On Monday, April 24th on my way home during the evening commute, I noticed a little boy with big sad eyes holding onto his mother riding the train seated across from me. As he looked at me, thoughts raced
through my mind faster than the evening train. Through the sad eyes of the little boy, I saw the eyes of a nation, whose houses were destroyed, their churches were burned, masses marching barefoot through hot desert sand to an unknown destination. Images of Armenians who were forced out of their homes, killed, deported to die of starvation. Innocent children without mothers to cling onto and without homes. contrary to that little boy with large sad eyes seated across from me with a mother to hug and a home to return. I felt a deep sadness for the loss of a nation, and for the loss of the billboard on Arsenal Street with a symbolic message of remembrance.

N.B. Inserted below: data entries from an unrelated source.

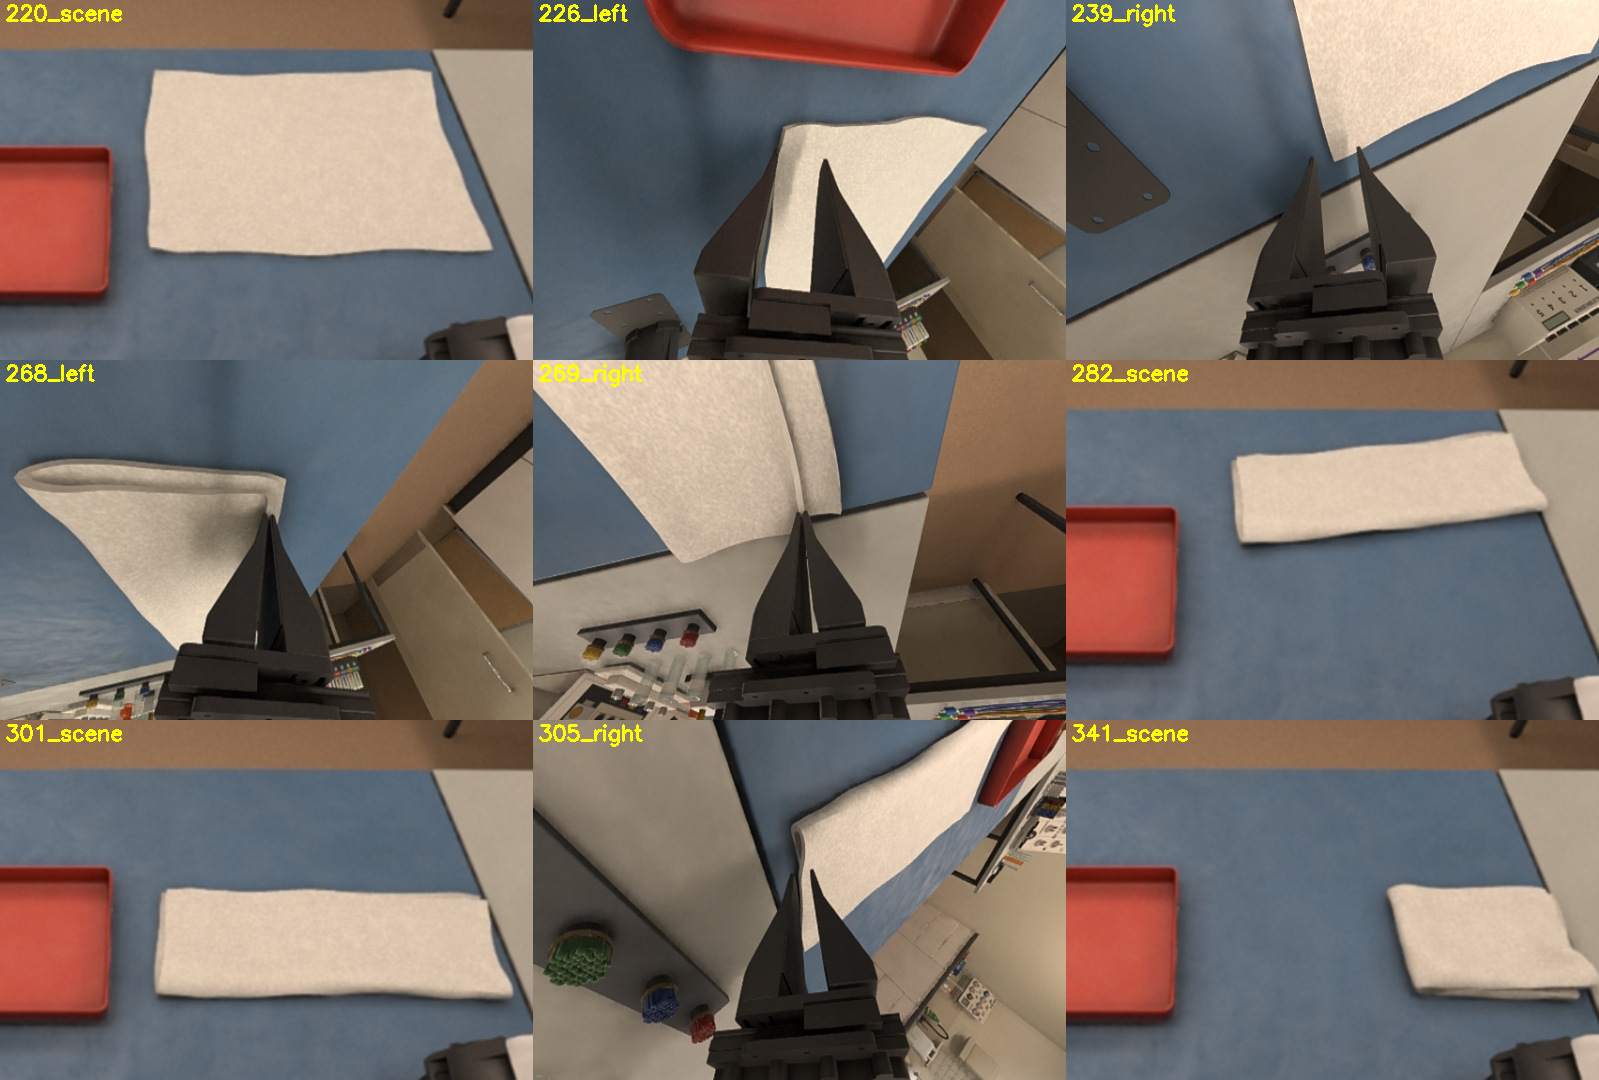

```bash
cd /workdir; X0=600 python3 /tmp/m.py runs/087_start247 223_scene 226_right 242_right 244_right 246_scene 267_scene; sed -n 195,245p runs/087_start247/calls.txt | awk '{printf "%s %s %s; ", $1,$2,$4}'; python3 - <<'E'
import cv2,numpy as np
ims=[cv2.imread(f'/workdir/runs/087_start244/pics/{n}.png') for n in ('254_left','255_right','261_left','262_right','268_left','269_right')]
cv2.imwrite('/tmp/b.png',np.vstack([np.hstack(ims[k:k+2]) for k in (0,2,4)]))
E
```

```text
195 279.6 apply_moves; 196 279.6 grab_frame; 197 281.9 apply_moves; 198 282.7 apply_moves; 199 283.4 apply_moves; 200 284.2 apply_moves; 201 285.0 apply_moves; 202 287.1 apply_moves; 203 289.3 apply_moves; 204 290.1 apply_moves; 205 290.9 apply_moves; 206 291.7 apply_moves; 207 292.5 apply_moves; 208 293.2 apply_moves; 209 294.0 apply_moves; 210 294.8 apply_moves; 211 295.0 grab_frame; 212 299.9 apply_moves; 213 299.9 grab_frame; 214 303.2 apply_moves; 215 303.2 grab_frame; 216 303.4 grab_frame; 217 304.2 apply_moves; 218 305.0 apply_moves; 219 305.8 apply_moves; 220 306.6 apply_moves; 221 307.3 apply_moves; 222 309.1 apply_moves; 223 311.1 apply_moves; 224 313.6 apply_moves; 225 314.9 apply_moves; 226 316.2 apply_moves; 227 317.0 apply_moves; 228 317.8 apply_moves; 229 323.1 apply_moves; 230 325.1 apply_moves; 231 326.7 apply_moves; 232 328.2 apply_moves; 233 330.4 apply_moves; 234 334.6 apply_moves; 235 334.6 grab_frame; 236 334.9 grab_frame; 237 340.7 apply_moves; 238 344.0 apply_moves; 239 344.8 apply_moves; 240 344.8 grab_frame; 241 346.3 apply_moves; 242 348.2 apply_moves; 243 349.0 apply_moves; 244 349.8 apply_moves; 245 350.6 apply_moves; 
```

It didn't matter if it was the weather, unseasonably hot sun, or the soft wind, the cold April rain or an act of vandalism that ripped the billboard. What matters is that the poster was destroyed two days before the official 91st anniversary of the Armenian Genocide, at a time when the community comes together to remember the loss of 1.5 million Armenians. As it didn't matter ninety one years ago that the extermination of the Armenian population during the turmoil of World War I, was the result of forced evacuation across Anatolia to the Syrian desert of Dayr al Zawr or was the result of a state-sponsored plan of mass destruction. What matters is that it was the first Genocide of the 20th Century, and it will remain in the history as a crime against humanity.
History can not be rewritten, the pages off the history books may be ripped, leaving the book with ripped pages but history remains, just like the ripped poster on Arsenal Street in Watertown. April 24, 1915, is a dark date in the history of Armenians, that is engraved in the collective memory of a nation, it molded the psych of every generation even since, and became part of the Armenian heritage. However, the indomitable spirit of Armenians has prevailed in spite of it all, and it has flourished through five continents. Peace of Art Inc., will continue calling for recognition of the Armenian Genocide.